China deplores Western calls to cut economic ties

by time news

2023-06-27 10:09:08
By Le Figaro with AFP

Posted 11 hours ago, Updated 9 hours ago

This edition of the World Economic Forum is the first to be held in China since 2019 due to the Covid pandemic. WANG ZHAO / AFP

“In the West, some people hold up the principle that we should reduce dependence, eradicate risks,” said the Chinese premier at the opening of the World Economic Forum in Tianjin.

«Everyone is intertwined“: Chinese Premier Li Qiang deplored in a speech on Tuesday Western calls to reduce dependence on his country, seeing it as a “false proposal“. The head of government and second figure of the state, who in China is more specifically in charge of economic issues, also insisted on the need to “cooperate», according to him, the only way to generate growth and prosperity.

His speech, delivered at the opening of the World Economic Forum in Tianjin (northern China), known colloquially as the “Summer Davos“, comes at a time of mistrust in the West in the face of economic dependencies vis-à-vis the Asian giant. The European Commission thus unveiled last week its strategy to respond more firmly to the risks weighing on its economic security, with China in particular in the crosshairs.

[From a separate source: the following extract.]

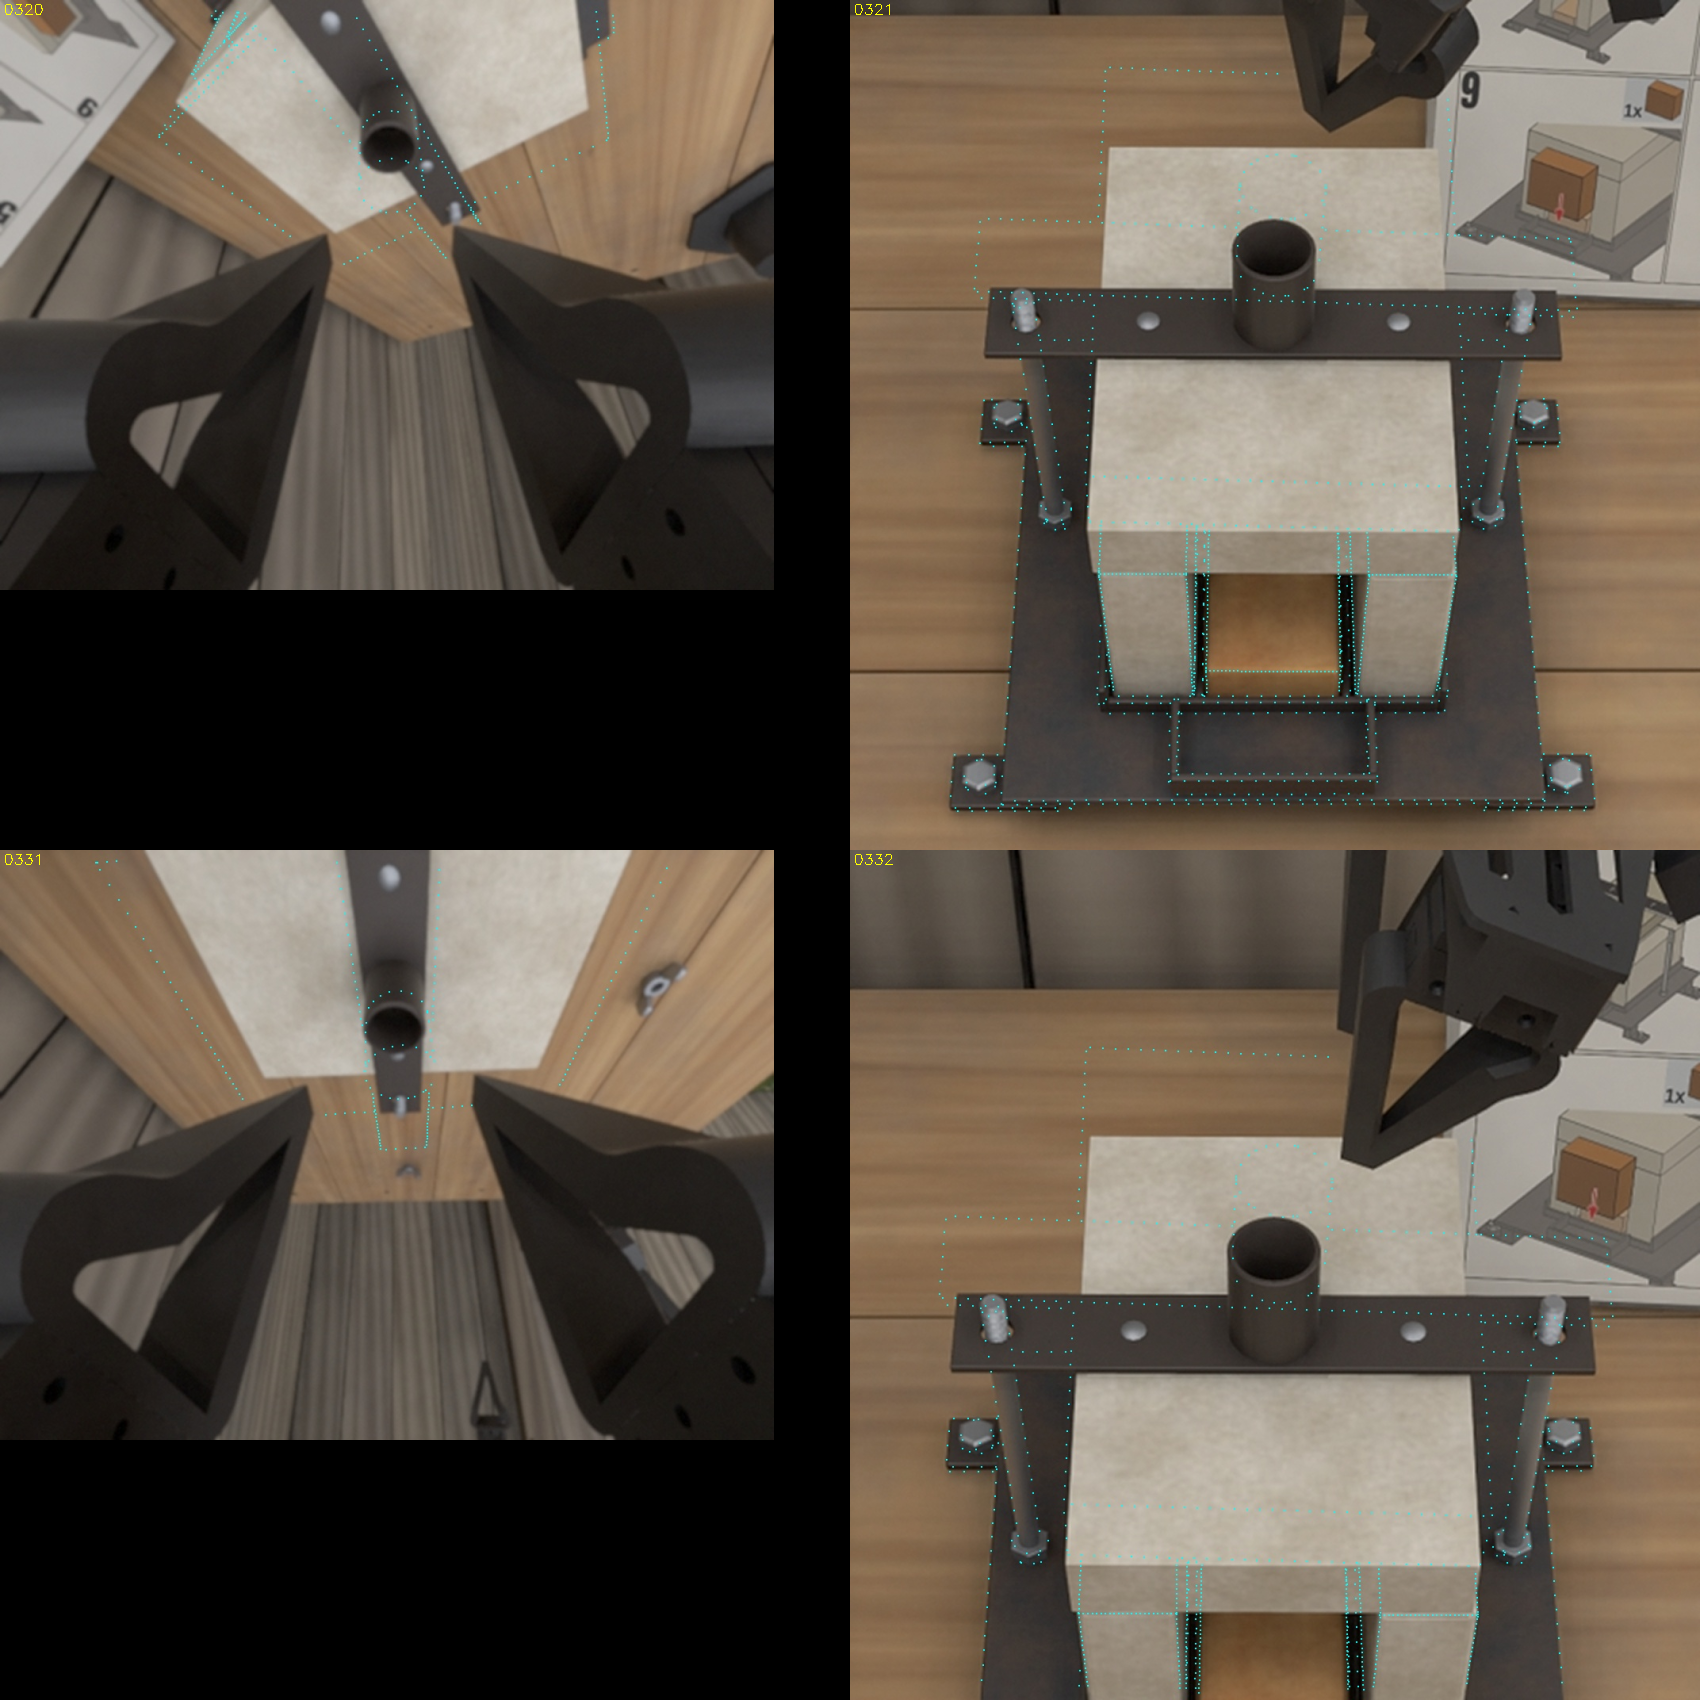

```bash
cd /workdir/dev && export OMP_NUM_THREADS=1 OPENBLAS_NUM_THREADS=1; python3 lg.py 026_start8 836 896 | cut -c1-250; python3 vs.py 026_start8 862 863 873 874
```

Germany, where Li Qiang was recently on an official visit, said he wanted to diversify his partners to “reduce riskrelated to its great dependence on China. Other Western countries have also adopted similar positions, like the United States, which, for example, is pushing its Western allies to reduce their dependence on Chinese technologies in the name of national security. “In the West, some people highlight the principle that we should reduce dependence, eradicate the riskssaid the Chinese premier on Tuesday. “These two concepts are a false proposition, because with the development of globalization, the world economy has become a community where everyone is intertwined.“, he underlined. “Countries’ economies are intertwined, interdependent, mutually prosperous and grow together. This is basically a good thing, not a bad thing!»

“There are still many global challenges and difficulties ahead of us”

Brussels wants to find its own economic position vis-à-vis Beijing, despite pressure from the United States for a hard line. Against the backdrop of the Beijing-Washington rivalry over semiconductors, the United States has imposed restrictions on China’s access to high-end chips since last year. They also prevent dozens of Chinese companies from acquiring American technologies. But Washington is not trying tostemChinese development, US Secretary of State Antony Blinken assured last week during a visit to Beijing. This edition of the World Economic Forum is the first to be held in China since 2019 due to the Covid pandemic. It will last until Thursday.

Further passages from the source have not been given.